In what could have been a landmark censorship case, Barrett, who wrote the majority opinion in Murthy v. Missouri, characterized tech giants’ reactionary censorship of the laptop story as a good-faith effort to minimize Russian meddling in the 2020 election.

After summarizing social media companies’ content moderation programs throughout the coronavirus epidemic, Barrett wrote “platforms also applied their misinformation policies during the 2020 Presidential election season.”

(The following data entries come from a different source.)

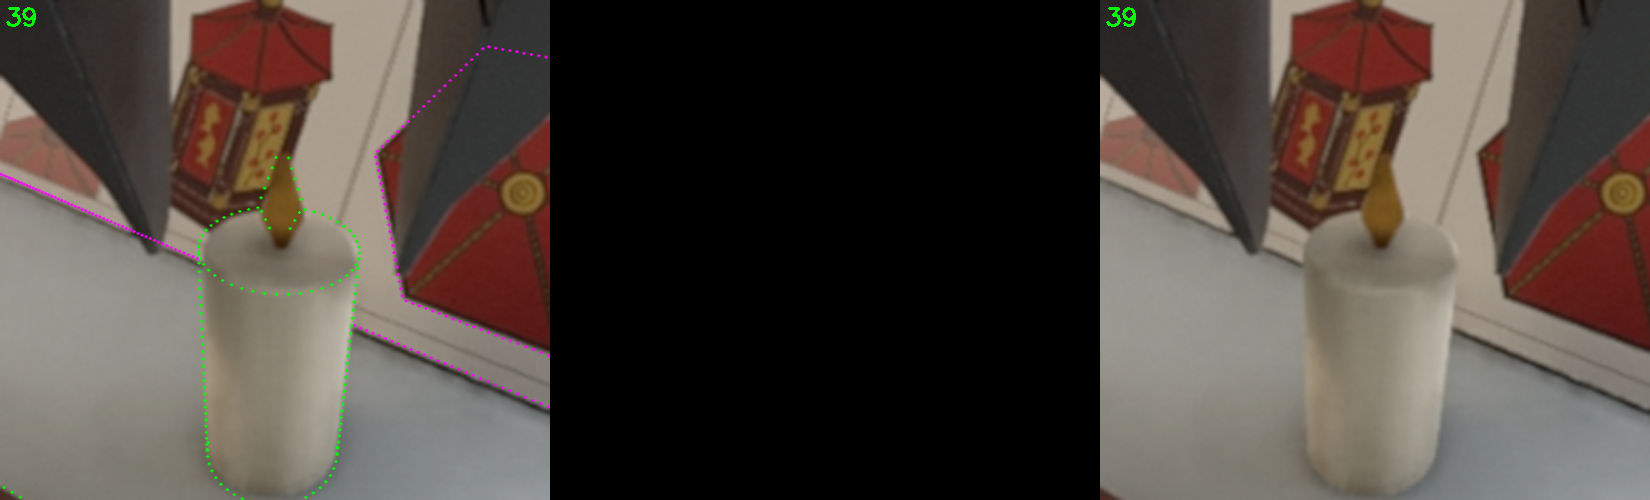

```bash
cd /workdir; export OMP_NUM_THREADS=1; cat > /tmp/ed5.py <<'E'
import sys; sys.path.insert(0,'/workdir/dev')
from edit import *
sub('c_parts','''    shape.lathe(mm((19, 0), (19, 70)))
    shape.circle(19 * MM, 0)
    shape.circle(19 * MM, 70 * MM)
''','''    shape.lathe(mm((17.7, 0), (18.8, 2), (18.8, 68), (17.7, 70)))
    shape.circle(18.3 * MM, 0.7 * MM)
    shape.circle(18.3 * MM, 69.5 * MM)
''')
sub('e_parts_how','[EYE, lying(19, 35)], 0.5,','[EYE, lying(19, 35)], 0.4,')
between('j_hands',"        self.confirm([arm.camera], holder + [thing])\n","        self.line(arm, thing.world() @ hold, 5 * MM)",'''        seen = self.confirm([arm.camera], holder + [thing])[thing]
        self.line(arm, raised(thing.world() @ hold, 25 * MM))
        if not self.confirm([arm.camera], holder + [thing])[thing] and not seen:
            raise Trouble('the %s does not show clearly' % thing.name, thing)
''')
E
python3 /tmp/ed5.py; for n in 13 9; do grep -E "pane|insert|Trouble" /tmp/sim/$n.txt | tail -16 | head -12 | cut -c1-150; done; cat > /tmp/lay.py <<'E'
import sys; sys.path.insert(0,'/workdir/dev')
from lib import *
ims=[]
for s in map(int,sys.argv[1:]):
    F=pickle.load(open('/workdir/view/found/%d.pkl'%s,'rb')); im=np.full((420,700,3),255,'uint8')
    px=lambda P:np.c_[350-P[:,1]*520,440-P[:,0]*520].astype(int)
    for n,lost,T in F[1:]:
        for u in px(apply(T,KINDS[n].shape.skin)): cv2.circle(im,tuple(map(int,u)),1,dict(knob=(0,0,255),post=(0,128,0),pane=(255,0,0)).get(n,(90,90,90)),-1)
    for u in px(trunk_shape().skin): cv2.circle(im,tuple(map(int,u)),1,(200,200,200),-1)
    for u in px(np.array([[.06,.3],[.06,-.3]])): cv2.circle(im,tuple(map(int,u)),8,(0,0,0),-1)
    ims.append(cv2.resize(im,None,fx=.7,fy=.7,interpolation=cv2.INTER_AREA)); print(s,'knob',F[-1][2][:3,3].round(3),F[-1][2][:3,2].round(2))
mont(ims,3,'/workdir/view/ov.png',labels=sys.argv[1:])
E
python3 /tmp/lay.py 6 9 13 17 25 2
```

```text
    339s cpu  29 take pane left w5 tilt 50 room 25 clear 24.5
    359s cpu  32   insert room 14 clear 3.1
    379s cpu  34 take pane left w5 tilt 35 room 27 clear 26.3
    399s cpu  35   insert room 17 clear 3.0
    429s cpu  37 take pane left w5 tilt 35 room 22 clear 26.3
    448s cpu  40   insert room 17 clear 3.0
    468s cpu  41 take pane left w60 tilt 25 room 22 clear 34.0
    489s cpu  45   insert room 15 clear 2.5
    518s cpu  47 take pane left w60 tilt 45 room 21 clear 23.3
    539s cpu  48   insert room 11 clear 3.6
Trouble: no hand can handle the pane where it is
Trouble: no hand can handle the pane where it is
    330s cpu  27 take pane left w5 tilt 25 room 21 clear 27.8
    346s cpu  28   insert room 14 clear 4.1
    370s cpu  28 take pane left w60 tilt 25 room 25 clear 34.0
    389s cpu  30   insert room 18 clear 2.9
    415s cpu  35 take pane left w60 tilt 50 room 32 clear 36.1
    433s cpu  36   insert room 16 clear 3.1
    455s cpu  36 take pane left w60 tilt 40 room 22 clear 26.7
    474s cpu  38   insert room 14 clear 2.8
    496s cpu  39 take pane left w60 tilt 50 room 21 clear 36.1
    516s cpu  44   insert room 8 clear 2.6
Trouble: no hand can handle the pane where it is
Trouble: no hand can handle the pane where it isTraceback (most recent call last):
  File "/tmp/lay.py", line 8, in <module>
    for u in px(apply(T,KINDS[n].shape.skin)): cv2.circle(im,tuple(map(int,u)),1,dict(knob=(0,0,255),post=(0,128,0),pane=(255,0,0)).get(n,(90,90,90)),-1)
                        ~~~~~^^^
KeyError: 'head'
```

“Facebook, in late 2019, unveiled measures to counter foreign interference campaigns and voter suppression efforts,” she wrote. “One month before the election, multiple platforms suppressed a report about Hunter Biden’s laptop, believing that the story originated from a Russian hack-and-leak operation.”

Except the only people who believed this were gullible Democrats who fell for an intelligence hoax peddled by the deep state to protect then-candidate Joe Biden.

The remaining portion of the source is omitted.